Thorney’s response is that the appeal is mistaken. It asserts that the judge knew it was not a Part 36 offer and that it was he who proposed – and ordered – that Thorney should be entitled to its costs from 1 April 2012 (which was 23 days from the offer). He is said to have made a proper and informed exercise of discretion.

The background

5.

There is no need to detail the substantive issues that led to the trial, but in outline the story was as follows.

6.

In 2008, Mr Saigol bought a 20-year old BMW saloon that he intended to race. Thorney specialises in tuning BMW and Vauxhall cars and prepares them for races. Mr Saigol took his BMW to Thorney to have it converted into a car fit for racing. He had a meeting in August 2008 with Mr Thorne (of Thorney) at which they discussed what was to be done, following which Thorney commenced the work.
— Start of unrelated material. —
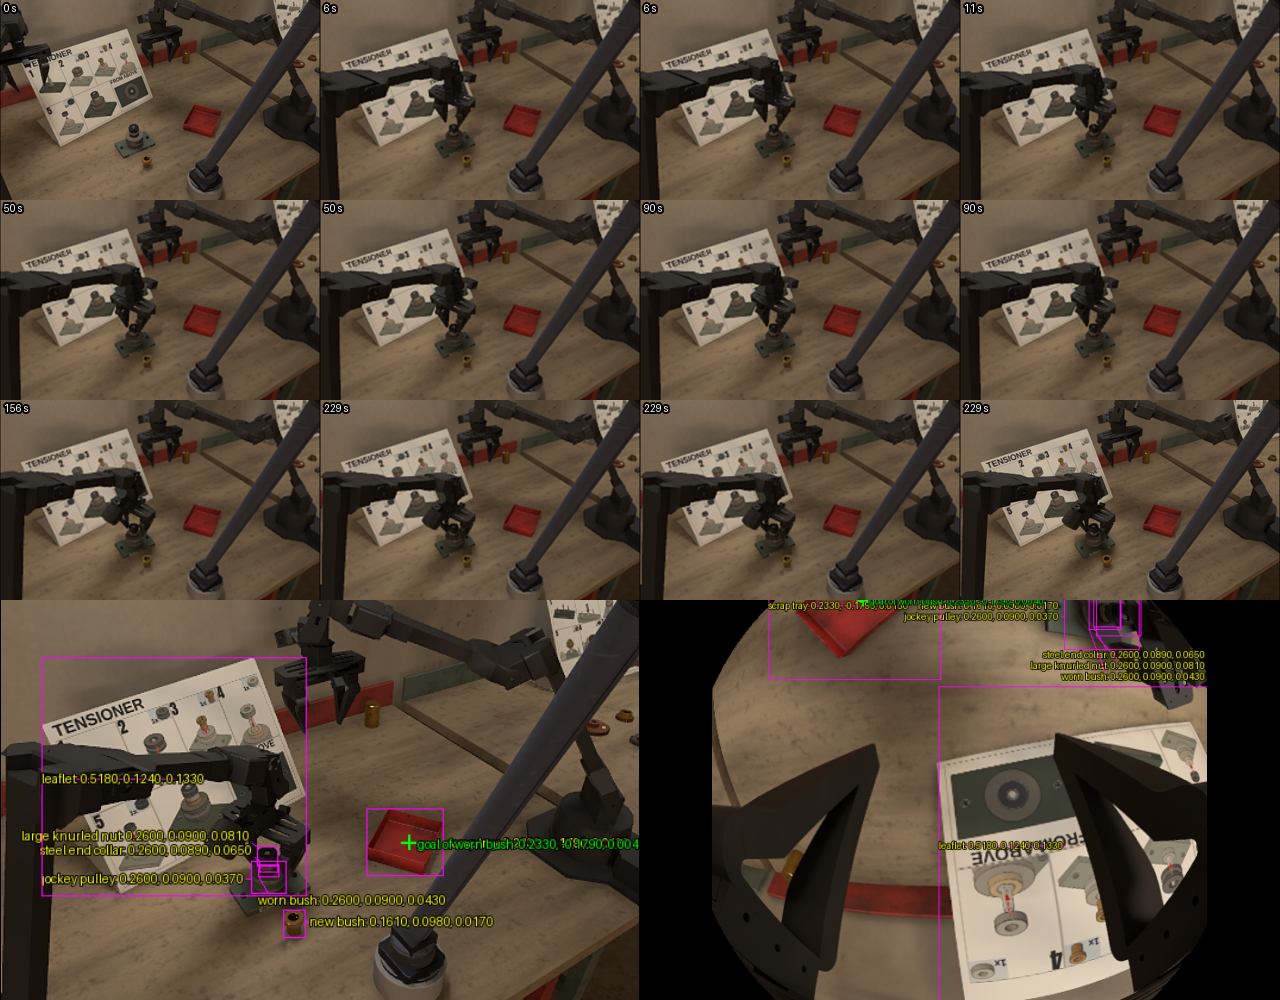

Upon its completion, however, Thorney refused to return the car to Mr Saigol unless he paid him a sum above that which Mr Saigol claimed was agreed. Mr Saigol did not pay it. Thorney then advertised the car for sale.

7.

That led to Mr Saigol, then acting in person, issuing a claim form on 30 October 2009 asking for the return of his car and claiming ‘expenses’ of £2,230. On 3 November 2009, he obtained an interim injunction restraining Thorney from selling the car. Thorney defended the proceedings, originally acting by Mr Thorne in person. By autumn 2011, Mr Saigol was represented by solicitors, Taylor Walton, who prepared amended particulars of claim, and Thorney retained Geoffrey Leaver Solicitors LLP (‘Geoffrey Leaver’), who served an amended defence and counterclaim. In addition to claiming the return of the car, Mr Saigol claimed damages for breach of contract; and Thorney counterclaimed for payment of the sum it said was still due.

8.

On 7 March 2012, there was an unsuccessful mediation. It was attended on Mr Saigol’s behalf by Taylor Walton and his mother. Thorney was represented by Geoffrey Leaver. A case management conference (‘CMC’) was due to be held at 3 pm on the following day, 8 March.

9.

At 1.48 pm on 8 March, Thorney’s solicitors, Geoffrey Leaver, emailed to Mr Saigol’s solicitors, Taylor Walton, an open, four-page offer letter. It referred to the CMC listed for 3.00 pm that afternoon. It referred to the unsuccessful mediation held the previous day. It asserted Thorney’s confidence in its case and said that, if the offer it made was not accepted, Thorney would proceed with its claim. It said the offer was made out of commercial considerations.

10.

The offer was as follows:

‘1. The Car is to be released to your client free from all and any liens and claims by our client upon our client acknowledging receipt of the sealed consent order recording these terms;

2.

Our client will pay to your client, without any admission of liability or wrongdoing, the sum of £2,000 within 14 days from the date of a sealed consent order recording these terms;

3.

These terms are in full and final settlement of all disputes that either party has against the other; and

4.

Each party is to pay their own costs.

We are instructed that this offer shall remain open to be accepted until 12 noon on Friday 9 March 2012, following which it will lapse without further notice. This is to reflect the commercial reality that our client will at this stage need to incur further expense in these proceedings.’

11.

The letter continued by identifying the issues in the litigation and raising proposals as to how questions relating to the adducing of expert evidence were to be resolved.

12.

The CMC took place, attended by Taylor Walton for Mr Saigol and Geoffrey Leaver for Thorney.

13.

Thorney’s offer was not accepted and lapsed. The trial took place over 17 and 18 January 2013. Judgment was reserved and delivered orally on 1 February 2013. The judge held Thorney liable to pay Mr Saigol damages of £745 for the cost of racing days he had been unable to attend and for the wear and tear to the car consequential upon Thorney allowing it to be raced. He found Mr Saigol liable to pay Thorney £15,750 by way of the price for the work done, of which he had already paid £14,200, leaving a balance of £1,550 still due. As to that, the judge deducted £1,175 for poor workmanship and so awarded Thorney only £375. He applied the set off referred to in [2] above, resulting in the order for the payment by Thorney to Mr Saigol of damages of £370.

14.

At the conclusion of his judgment, and before hearing argument on costs, the judge said this:

‘27. … I will hear the parties on costs, but at present I am not disposed to make any order save that [Mr Saigol] should have his costs of the original injunction hearing. Thereafter his claim was largely misconceived. As to [Mr Thorne], he was wrongly asking [Mr Saigol] for sums to which I have found that he was not entitled, and holding on to his car because he would not pay them. Had he asked for a few hundred pounds extra rather than £5,000 or more, no doubt [Mr Saigol] would have paid.’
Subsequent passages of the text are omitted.